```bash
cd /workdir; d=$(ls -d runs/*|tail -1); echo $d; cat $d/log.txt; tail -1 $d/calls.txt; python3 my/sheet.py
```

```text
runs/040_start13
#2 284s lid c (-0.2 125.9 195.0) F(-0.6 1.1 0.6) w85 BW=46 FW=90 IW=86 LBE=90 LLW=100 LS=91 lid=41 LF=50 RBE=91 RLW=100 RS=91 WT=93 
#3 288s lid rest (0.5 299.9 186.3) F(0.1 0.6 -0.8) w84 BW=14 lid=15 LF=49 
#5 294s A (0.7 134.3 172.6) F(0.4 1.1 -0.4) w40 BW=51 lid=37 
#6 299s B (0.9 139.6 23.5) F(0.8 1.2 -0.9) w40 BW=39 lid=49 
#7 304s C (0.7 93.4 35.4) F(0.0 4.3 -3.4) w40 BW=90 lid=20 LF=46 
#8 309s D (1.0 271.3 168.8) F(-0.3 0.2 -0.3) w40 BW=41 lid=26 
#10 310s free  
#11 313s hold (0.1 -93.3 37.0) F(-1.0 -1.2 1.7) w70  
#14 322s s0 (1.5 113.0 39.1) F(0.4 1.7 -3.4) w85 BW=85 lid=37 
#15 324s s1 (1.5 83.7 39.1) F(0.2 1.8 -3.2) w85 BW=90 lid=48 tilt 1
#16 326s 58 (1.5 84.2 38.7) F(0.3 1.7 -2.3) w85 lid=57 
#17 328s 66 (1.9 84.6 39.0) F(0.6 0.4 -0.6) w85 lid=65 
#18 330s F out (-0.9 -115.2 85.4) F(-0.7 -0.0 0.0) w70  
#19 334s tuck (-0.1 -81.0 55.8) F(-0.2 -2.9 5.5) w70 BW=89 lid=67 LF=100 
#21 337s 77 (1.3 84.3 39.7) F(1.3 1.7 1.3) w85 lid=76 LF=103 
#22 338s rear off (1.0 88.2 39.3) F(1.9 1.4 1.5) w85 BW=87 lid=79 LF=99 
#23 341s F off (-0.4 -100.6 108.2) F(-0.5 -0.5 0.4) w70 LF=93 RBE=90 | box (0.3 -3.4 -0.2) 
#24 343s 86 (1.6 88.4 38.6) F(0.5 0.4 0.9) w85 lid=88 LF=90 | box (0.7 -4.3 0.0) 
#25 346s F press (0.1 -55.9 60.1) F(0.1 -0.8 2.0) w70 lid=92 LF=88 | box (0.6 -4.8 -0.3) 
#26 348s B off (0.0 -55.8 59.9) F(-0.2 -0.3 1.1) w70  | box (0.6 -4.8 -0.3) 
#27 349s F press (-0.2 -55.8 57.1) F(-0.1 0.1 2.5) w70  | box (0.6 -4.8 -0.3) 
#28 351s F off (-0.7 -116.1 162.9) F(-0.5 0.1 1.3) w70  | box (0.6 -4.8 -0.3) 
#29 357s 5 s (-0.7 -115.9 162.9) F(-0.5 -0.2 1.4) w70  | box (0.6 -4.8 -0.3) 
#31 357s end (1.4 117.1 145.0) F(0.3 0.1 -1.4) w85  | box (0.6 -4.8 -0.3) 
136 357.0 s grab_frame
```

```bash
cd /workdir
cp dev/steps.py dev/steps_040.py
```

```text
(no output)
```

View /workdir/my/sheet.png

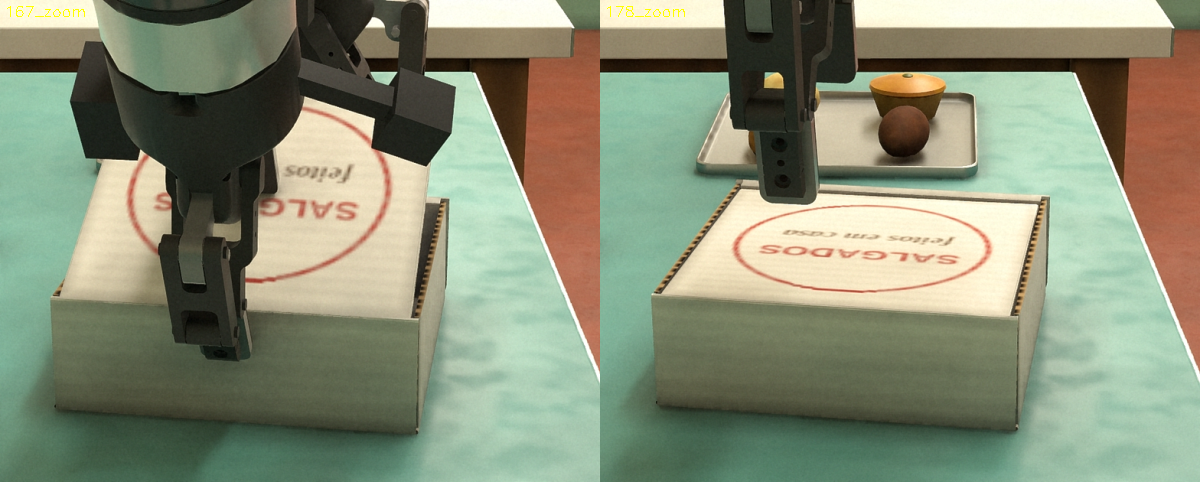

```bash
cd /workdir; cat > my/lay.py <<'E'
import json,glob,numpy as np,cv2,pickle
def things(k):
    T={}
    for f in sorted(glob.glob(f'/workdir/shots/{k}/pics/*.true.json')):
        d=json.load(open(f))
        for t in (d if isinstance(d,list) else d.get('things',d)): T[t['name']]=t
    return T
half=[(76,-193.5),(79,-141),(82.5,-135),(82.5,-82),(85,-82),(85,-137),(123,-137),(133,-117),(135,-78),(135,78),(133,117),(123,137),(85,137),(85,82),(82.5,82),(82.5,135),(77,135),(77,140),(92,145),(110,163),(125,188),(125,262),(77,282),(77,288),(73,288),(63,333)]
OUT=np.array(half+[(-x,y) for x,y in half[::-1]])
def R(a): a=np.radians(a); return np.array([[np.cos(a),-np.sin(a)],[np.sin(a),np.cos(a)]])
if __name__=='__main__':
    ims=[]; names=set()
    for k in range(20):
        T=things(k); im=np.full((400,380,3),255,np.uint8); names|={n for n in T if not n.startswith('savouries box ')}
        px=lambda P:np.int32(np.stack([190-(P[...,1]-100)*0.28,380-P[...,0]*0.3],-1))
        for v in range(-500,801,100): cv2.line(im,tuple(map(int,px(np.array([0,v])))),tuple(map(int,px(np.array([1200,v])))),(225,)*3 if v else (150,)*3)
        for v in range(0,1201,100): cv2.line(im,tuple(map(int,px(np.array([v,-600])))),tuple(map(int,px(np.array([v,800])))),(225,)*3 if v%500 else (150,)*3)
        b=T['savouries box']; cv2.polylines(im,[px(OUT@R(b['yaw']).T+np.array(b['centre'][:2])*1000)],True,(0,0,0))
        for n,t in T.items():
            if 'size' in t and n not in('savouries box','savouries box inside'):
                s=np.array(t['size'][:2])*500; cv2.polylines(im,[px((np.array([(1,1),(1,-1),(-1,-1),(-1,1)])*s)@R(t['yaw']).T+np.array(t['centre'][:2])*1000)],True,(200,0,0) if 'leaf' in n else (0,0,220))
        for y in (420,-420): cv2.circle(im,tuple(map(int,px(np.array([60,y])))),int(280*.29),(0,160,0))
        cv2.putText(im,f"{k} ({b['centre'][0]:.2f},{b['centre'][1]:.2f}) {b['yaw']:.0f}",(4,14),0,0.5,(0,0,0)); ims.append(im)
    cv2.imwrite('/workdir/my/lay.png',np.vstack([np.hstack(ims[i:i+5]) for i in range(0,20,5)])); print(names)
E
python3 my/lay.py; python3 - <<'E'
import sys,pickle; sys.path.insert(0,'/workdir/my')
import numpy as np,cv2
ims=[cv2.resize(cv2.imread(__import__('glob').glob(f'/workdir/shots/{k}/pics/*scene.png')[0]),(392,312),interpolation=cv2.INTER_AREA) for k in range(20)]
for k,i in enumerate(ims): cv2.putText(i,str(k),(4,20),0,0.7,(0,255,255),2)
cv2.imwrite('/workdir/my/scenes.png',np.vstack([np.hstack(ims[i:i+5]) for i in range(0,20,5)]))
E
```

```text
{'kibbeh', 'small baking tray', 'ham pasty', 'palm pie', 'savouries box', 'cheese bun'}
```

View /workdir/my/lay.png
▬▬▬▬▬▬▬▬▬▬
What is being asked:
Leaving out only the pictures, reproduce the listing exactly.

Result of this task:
```bash
cd /workdir; d=$(ls -d runs/*|tail -1); echo $d; cat $d/log.txt; tail -1 $d/calls.txt; python3 my/sheet.py
```

```text
runs/040_start13
#2 284s lid c (-0.2 125.9 195.0) F(-0.6 1.1 0.6) w85 BW=46 FW=90 IW=86 LBE=90 LLW=100 LS=91 lid=41 LF=50 RBE=91 RLW=100 RS=91 WT=93 
#3 288s lid rest (0.5 299.9 186.3) F(0.1 0.6 -0.8) w84 BW=14 lid=15 LF=49 
#5 294s A (0.7 134.3 172.6) F(0.4 1.1 -0.4) w40 BW=51 lid=37 
#6 299s B (0.9 139.6 23.5) F(0.8 1.2 -0.9) w40 BW=39 lid=49 
#7 304s C (0.7 93.4 35.4) F(0.0 4.3 -3.4) w40 BW=90 lid=20 LF=46 
#8 309s D (1.0 271.3 168.8) F(-0.3 0.2 -0.3) w40 BW=41 lid=26 
#10 310s free  
#11 313s hold (0.1 -93.3 37.0) F(-1.0 -1.2 1.7) w70  
#14 322s s0 (1.5 113.0 39.1) F(0.4 1.7 -3.4) w85 BW=85 lid=37 
#15 324s s1 (1.5 83.7 39.1) F(0.2 1.8 -3.2) w85 BW=90 lid=48 tilt 1
#16 326s 58 (1.5 84.2 38.7) F(0.3 1.7 -2.3) w85 lid=57 
#17 328s 66 (1.9 84.6 39.0) F(0.6 0.4 -0.6) w85 lid=65 
#18 330s F out (-0.9 -115.2 85.4) F(-0.7 -0.0 0.0) w70  
#19 334s tuck (-0.1 -81.0 55.8) F(-0.2 -2.9 5.5) w70 BW=89 lid=67 LF=100 
#21 337s 77 (1.3 84.3 39.7) F(1.3 1.7 1.3) w85 lid=76 LF=103 
#22 338s rear off (1.0 88.2 39.3) F(1.9 1.4 1.5) w85 BW=87 lid=79 LF=99 
#23 341s F off (-0.4 -100.6 108.2) F(-0.5 -0.5 0.4) w70 LF=93 RBE=90 | box (0.3 -3.4 -0.2) 
#24 343s 86 (1.6 88.4 38.6) F(0.5 0.4 0.9) w85 lid=88 LF=90 | box (0.7 -4.3 0.0) 
#25 346s F press (0.1 -55.9 60.1) F(0.1 -0.8 2.0) w70 lid=92 LF=88 | box (0.6 -4.8 -0.3) 
#26 348s B off (0.0 -55.8 59.9) F(-0.2 -0.3 1.1) w70  | box (0.6 -4.8 -0.3) 
#27 349s F press (-0.2 -55.8 57.1) F(-0.1 0.1 2.5) w70  | box (0.6 -4.8 -0.3) 
#28 351s F off (-0.7 -116.1 162.9) F(-0.5 0.1 1.3) w70  | box (0.6 -4.8 -0.3) 
#29 357s 5 s (-0.7 -115.9 162.9) F(-0.5 -0.2 1.4) w70  | box (0.6 -4.8 -0.3) 
#31 357s end (1.4 117.1 145.0) F(0.3 0.1 -1.4) w85  | box (0.6 -4.8 -0.3) 
136 357.0 s grab_frame
```

```bash
cd /workdir
cp dev/steps.py dev/steps_040.py
```

```text
(no output)
```

View /workdir/my/sheet.png


```bash
cd /workdir; cat > my/lay.py <<'E'
import json,glob,numpy as np,cv2,pickle
def things(k):
    T={}
    for f in sorted(glob.glob(f'/workdir/shots/{k}/pics/*.true.json')):
        d=json.load(open(f))
        for t in (d if isinstance(d,list) else d.get('things',d)): T[t['name']]=t
    return T
half=[(76,-193.5),(79,-141),(82.5,-135),(82.5,-82),(85,-82),(85,-137),(123,-137),(133,-117),(135,-78),(135,78),(133,117),(123,137),(85,137),(85,82),(82.5,82),(82.5,135),(77,135),(77,140),(92,145),(110,163),(125,188),(125,262),(77,282),(77,288),(73,288),(63,333)]
OUT=np.array(half+[(-x,y) for x,y in half[::-1]])
def R(a): a=np.radians(a); return np.array([[np.cos(a),-np.sin(a)],[np.sin(a),np.cos(a)]])
if __name__=='__main__':
    ims=[]; names=set()
    for k in range(20):
        T=things(k); im=np.full((400,380,3),255,np.uint8); names|={n for n in T if not n.startswith('savouries box ')}
        px=lambda P:np.int32(np.stack([190-(P[...,1]-100)*0.28,380-P[...,0]*0.3],-1))
        for v in range(-500,801,100): cv2.line(im,tuple(map(int,px(np.array([0,v])))),tuple(map(int,px(np.array([1200,v])))),(225,)*3 if v else (150,)*3)
        for v in range(0,1201,100): cv2.line(im,tuple(map(int,px(np.array([v,-600])))),tuple(map(int,px(np.array([v,800])))),(225,)*3 if v%500 else (150,)*3)
        b=T['savouries box']; cv2.polylines(im,[px(OUT@R(b['yaw']).T+np.array(b['centre'][:2])*1000)],True,(0,0,0))
        for n,t in T.items():
            if 'size' in t and n not in('savouries box','savouries box inside'):
                s=np.array(t['size'][:2])*500; cv2.polylines(im,[px((np.array([(1,1),(1,-1),(-1,-1),(-1,1)])*s)@R(t['yaw']).T+np.array(t['centre'][:2])*1000)],True,(200,0,0) if 'leaf' in n else (0,0,220))
        for y in (420,-420): cv2.circle(im,tuple(map(int,px(np.array([60,y])))),int(280*.29),(0,160,0))
        cv2.putText(im,f"{k} ({b['centre'][0]:.2f},{b['centre'][1]:.2f}) {b['yaw']:.0f}",(4,14),0,0.5,(0,0,0)); ims.append(im)
    cv2.imwrite('/workdir/my/lay.png',np.vstack([np.hstack(ims[i:i+5]) for i in range(0,20,5)])); print(names)
E
python3 my/lay.py; python3 - <<'E'
import sys,pickle; sys.path.insert(0,'/workdir/my')
import numpy as np,cv2
ims=[cv2.resize(cv2.imread(__import__('glob').glob(f'/workdir/shots/{k}/pics/*scene.png')[0]),(392,312),interpolation=cv2.INTER_AREA) for k in range(20)]
for k,i in enumerate(ims): cv2.putText(i,str(k),(4,20),0,0.7,(0,255,255),2)
cv2.imwrite('/workdir/my/scenes.png',np.vstack([np.hstack(ims[i:i+5]) for i in range(0,20,5)]))
E
```

```text
{'kibbeh', 'small baking tray', 'ham pasty', 'palm pie', 'savouries box', 'cheese bun'}
```

View /workdir/my/lay.png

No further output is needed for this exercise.